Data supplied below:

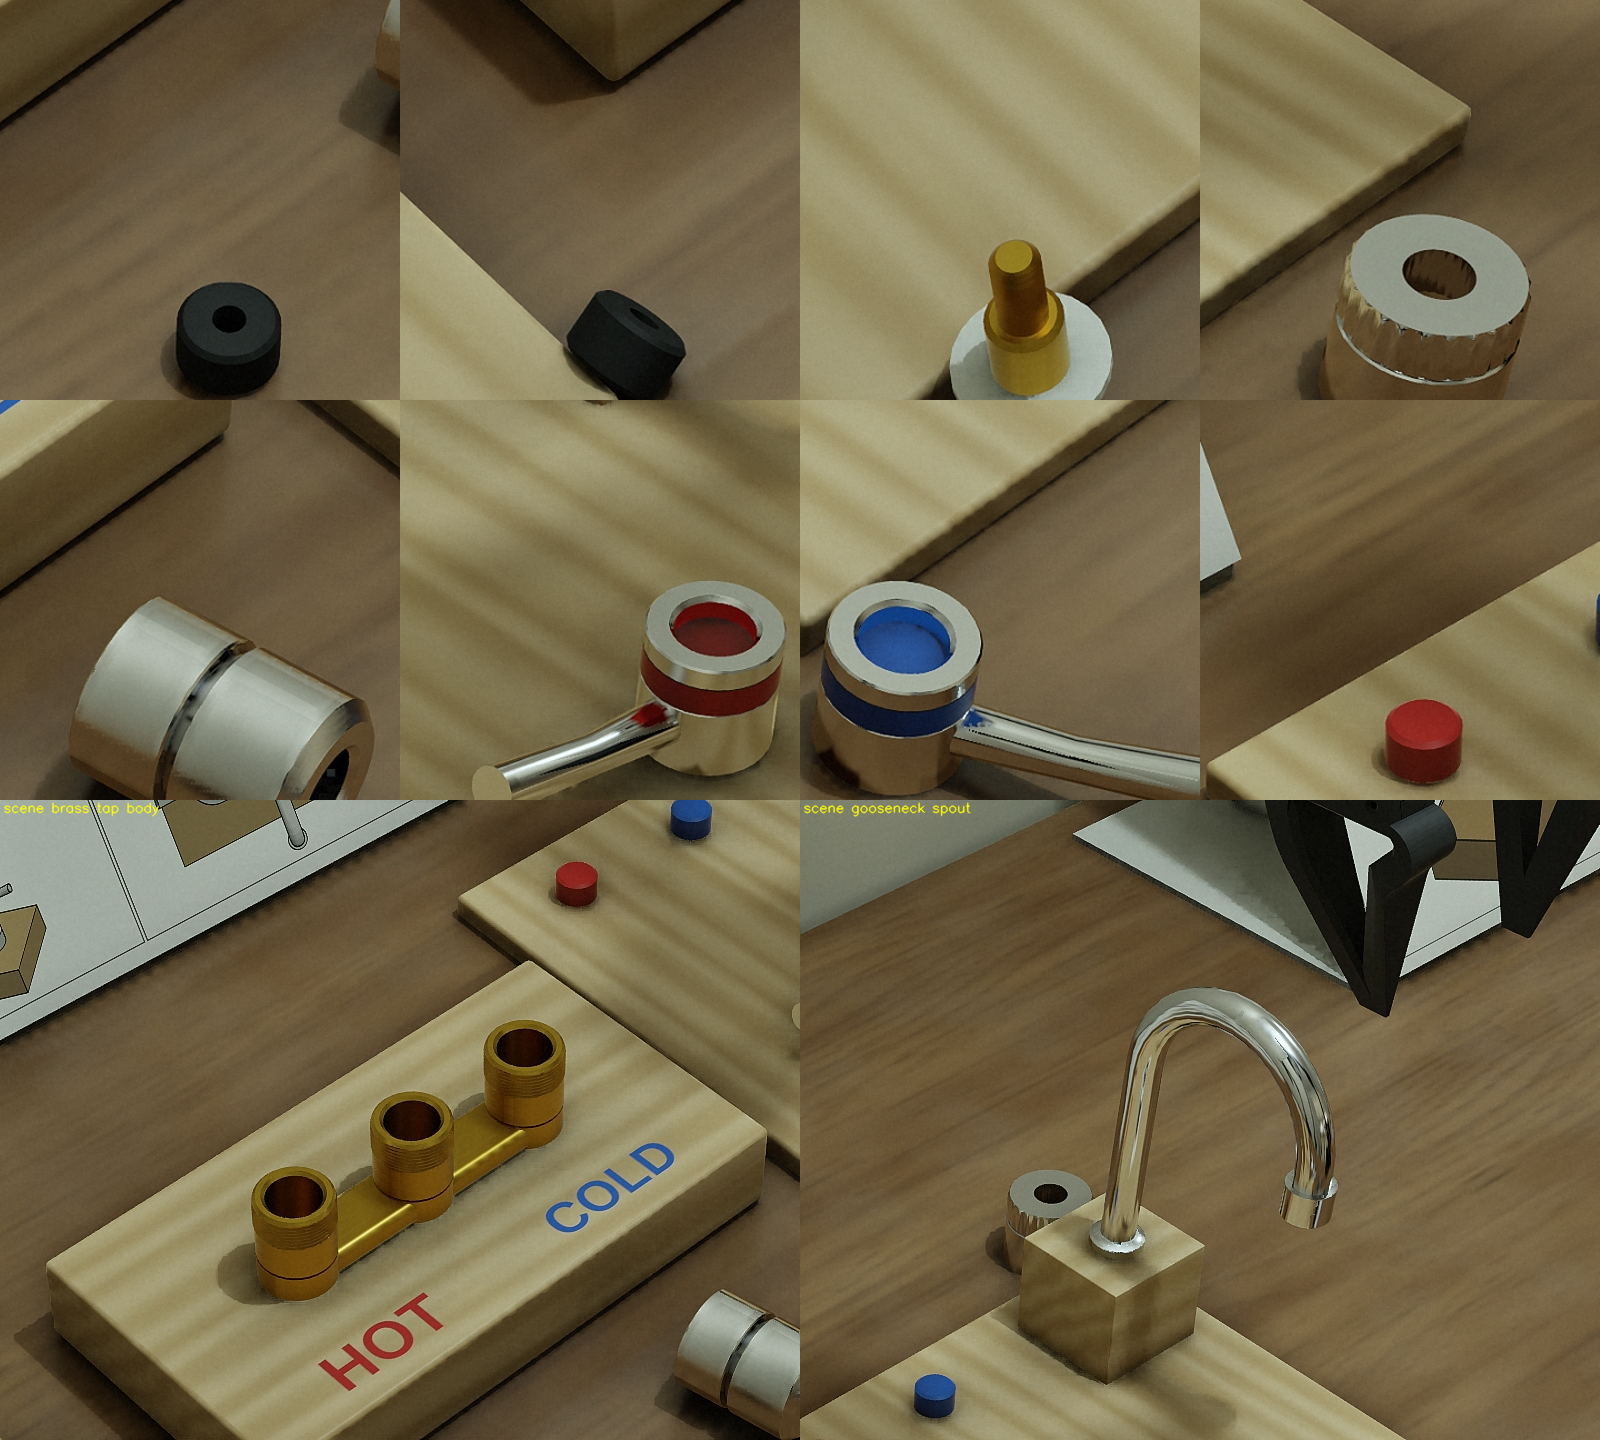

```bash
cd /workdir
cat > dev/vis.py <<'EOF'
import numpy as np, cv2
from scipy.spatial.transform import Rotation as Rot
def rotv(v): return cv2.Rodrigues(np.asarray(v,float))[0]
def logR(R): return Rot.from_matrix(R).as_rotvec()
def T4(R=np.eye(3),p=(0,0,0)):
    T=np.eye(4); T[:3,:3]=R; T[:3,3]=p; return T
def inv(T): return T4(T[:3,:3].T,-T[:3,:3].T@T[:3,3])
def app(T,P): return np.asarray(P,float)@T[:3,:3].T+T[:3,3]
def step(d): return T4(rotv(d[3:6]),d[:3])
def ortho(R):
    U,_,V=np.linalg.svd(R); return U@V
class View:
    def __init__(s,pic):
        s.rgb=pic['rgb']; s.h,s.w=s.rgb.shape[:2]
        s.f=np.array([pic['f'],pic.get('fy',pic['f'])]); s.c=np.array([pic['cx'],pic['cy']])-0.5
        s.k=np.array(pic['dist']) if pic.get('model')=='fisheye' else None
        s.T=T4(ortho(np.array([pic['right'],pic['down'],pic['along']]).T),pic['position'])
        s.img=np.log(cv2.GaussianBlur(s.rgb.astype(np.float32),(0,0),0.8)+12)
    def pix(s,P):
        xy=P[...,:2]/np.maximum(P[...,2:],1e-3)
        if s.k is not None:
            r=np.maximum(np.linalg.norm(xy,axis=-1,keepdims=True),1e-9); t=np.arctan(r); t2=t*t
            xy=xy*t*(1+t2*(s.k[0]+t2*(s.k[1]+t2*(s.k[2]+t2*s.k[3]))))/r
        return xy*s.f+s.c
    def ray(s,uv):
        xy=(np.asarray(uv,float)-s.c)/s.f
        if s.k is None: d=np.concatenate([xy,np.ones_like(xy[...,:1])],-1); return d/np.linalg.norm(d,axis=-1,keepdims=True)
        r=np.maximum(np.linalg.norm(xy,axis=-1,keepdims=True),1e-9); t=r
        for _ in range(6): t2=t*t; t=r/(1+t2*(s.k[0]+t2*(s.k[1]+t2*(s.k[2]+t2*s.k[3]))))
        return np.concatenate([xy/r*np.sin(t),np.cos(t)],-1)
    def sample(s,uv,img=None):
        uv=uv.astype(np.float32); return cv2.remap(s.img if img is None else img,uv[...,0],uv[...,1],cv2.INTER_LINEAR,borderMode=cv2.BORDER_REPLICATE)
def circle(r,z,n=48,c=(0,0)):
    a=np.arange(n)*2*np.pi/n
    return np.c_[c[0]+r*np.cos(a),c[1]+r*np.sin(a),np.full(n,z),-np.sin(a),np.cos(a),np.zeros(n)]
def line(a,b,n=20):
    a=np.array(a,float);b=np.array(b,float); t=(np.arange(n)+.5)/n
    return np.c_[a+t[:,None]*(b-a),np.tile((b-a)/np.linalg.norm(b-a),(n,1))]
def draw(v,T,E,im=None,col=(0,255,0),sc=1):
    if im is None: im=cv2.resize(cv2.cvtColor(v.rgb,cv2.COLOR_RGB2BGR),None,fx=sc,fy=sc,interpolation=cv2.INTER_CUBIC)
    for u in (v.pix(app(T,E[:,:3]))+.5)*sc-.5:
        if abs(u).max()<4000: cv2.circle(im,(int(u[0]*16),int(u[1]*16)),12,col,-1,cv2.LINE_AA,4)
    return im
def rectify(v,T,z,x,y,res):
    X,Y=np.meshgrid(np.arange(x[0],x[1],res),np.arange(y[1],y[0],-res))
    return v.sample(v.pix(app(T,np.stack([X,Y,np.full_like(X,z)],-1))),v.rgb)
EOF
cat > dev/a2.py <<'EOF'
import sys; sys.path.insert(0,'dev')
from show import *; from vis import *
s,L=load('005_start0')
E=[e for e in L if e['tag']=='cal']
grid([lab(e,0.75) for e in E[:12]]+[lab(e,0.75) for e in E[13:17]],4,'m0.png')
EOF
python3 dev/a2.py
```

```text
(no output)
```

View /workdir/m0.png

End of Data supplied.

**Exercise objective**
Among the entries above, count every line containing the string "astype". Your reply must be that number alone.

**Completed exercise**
2